The first play I ever saw from backstage was a school production of The Barretts of Wimpole Street, which my mother, Ann, directed. I must have been about nine and I was hooked. I just couldn't understand how these people, who weren't that much older than me, could remember all their lines.

My brother and I, from when we were toddlers, used to put shows on in the garage at home, but the first chance I got to go on a real stage was when I went to Hutton grammar school. Ken Jagger, a very good teacher who used to organise all the school productions, avoided all the old stuffy plays and went for Tom Stoppard's The Real Inspector Hound and Peter Shaeffer instead.

My mum and dad were always very encouraging, helping me with lines and ferrying me to and from productions, but it was mum that really helped me. On the first night of one of my early plays, she was driving me to school and we both started to sing "I like a nice cup of tea in the morning", and from then on every first night I take myself to a quiet place and sing the song to myself. Mum apparently does, too. It's my only superstition, but it has to be done.
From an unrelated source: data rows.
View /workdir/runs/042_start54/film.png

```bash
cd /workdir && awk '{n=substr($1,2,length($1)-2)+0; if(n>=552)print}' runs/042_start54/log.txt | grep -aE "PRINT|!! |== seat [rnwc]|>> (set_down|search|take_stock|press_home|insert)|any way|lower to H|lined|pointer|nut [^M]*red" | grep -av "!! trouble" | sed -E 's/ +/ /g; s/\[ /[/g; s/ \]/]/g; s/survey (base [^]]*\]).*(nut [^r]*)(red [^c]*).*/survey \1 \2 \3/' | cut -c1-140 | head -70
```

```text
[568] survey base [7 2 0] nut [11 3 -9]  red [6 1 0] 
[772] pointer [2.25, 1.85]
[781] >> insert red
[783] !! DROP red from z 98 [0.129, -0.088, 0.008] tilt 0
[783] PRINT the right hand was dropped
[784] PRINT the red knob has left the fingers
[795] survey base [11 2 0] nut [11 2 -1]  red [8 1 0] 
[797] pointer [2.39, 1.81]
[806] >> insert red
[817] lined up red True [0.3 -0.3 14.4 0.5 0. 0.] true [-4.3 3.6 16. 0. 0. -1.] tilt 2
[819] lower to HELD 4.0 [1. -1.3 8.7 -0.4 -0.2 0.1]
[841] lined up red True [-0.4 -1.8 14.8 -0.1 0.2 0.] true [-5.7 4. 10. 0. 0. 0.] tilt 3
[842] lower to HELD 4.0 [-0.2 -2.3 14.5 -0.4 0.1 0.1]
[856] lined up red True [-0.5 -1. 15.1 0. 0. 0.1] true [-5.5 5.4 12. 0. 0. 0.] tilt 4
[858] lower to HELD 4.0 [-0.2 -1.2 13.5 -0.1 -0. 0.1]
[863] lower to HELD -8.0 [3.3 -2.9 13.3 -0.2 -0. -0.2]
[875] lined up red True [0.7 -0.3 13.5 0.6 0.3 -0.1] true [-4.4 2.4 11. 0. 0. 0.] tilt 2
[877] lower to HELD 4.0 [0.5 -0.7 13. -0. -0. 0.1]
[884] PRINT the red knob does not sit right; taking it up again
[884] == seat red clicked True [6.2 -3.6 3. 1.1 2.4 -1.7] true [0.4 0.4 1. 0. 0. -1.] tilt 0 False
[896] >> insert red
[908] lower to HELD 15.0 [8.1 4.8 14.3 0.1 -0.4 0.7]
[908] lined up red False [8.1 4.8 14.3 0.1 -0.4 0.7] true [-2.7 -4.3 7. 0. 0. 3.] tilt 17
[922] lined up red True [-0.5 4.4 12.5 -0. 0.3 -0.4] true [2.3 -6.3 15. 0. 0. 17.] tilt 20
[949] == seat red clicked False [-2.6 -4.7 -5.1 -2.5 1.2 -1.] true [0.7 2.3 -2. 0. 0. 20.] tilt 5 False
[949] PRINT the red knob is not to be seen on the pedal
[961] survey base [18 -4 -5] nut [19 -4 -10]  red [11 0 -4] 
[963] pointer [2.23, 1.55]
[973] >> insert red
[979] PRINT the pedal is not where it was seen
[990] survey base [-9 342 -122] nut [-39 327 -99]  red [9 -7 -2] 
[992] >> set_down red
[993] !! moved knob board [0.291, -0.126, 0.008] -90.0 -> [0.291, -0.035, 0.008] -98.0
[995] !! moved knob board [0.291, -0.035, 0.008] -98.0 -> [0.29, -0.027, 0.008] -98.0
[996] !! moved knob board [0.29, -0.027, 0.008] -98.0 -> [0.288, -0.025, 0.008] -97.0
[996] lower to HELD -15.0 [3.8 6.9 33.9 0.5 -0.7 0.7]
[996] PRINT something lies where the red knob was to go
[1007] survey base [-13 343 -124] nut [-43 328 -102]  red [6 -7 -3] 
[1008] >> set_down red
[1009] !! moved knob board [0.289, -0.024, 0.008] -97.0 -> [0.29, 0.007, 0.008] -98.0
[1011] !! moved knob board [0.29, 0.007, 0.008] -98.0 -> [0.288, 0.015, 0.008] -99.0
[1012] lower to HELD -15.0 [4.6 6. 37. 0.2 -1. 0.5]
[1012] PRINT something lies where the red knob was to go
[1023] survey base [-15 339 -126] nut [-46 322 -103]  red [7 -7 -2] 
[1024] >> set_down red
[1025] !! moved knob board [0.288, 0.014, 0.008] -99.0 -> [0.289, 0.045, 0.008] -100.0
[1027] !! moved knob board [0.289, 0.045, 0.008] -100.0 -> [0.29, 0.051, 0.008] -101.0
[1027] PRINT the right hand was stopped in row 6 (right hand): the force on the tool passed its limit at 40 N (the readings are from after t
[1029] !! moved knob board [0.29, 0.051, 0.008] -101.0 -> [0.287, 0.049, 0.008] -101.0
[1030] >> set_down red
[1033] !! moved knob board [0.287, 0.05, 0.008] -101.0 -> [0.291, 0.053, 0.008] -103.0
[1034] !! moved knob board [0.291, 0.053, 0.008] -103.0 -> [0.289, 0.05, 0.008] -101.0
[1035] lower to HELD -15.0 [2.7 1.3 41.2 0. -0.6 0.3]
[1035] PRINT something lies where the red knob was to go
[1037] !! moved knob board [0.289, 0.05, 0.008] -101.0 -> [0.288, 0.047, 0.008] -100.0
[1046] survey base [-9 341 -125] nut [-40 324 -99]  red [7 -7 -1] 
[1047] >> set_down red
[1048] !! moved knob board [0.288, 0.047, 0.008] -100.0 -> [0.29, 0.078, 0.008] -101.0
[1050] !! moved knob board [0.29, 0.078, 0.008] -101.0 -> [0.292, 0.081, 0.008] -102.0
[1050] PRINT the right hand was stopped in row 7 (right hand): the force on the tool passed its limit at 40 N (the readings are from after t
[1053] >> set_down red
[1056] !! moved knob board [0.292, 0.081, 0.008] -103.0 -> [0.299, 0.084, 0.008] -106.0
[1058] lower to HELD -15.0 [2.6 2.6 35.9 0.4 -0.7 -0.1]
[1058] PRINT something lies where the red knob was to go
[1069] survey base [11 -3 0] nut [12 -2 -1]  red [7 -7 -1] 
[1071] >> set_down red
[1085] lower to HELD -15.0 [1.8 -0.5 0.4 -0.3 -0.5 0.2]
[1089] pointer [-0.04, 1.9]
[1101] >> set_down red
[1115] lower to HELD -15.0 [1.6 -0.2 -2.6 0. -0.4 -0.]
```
Although Mum was an English teacher, she never taught me at school, but at home she taught me how to approach work. Whatever the subject, she showed me how to break the work down into manageable chunks, not to try and tackle the whole thing in one go. She taught me always to look for the connections which would make things real and more enjoyable. For example, she approached Latin as if it were a cryptic crossword puzzle. Finding the links between the Latin words and the English: finding the roots. It stopped being a chore and became a discovery.

It worked with other languages, and those huge 19th-century novels. I took German up to A-level, a language she did not speak, but her technique helped me gain a good grade. It is still something I use when I'm faced with a new script to learn - a bit at a time.

However good the teachers were at school, they were never able to give me the time that she had, even when she was marking and preparing for her classes until 11 at night. The notes she made for her O-level pupils were publishable. Your teachers change from year to year but she was there constantly until I was 18, always explaining and encouraging.

I could always ask her those questions which I thought I might get laughed at if I asked in class. Probably the most important thing she taught me was how to enjoy learning and discovering. And that all things are possible. I still see her encouraging her grandchildren in the same way.

Both Mum and Dad were very supportive when I chose to study drama at Manchester. I think they would both have been relieved if I'd have chosen something more stable, but they never tried to persuade me against acting. I think they realised that if, when I was 12, I was willing to put on a dress to play a woman in front of rugby-playing schoolboys, I must be serious.

My mum taught me most when I was a child, she has never been a critic of my acting. The only thing she ever said that was even slightly critical was after she saw me playing a Nazi officer in the TV play Christabel. My haircut was very severe and in one shot, taken over my shoulder, my ears just about filled the screen. When she rang to tell me what she thought, she said my ears had not spoilt it for her "too much".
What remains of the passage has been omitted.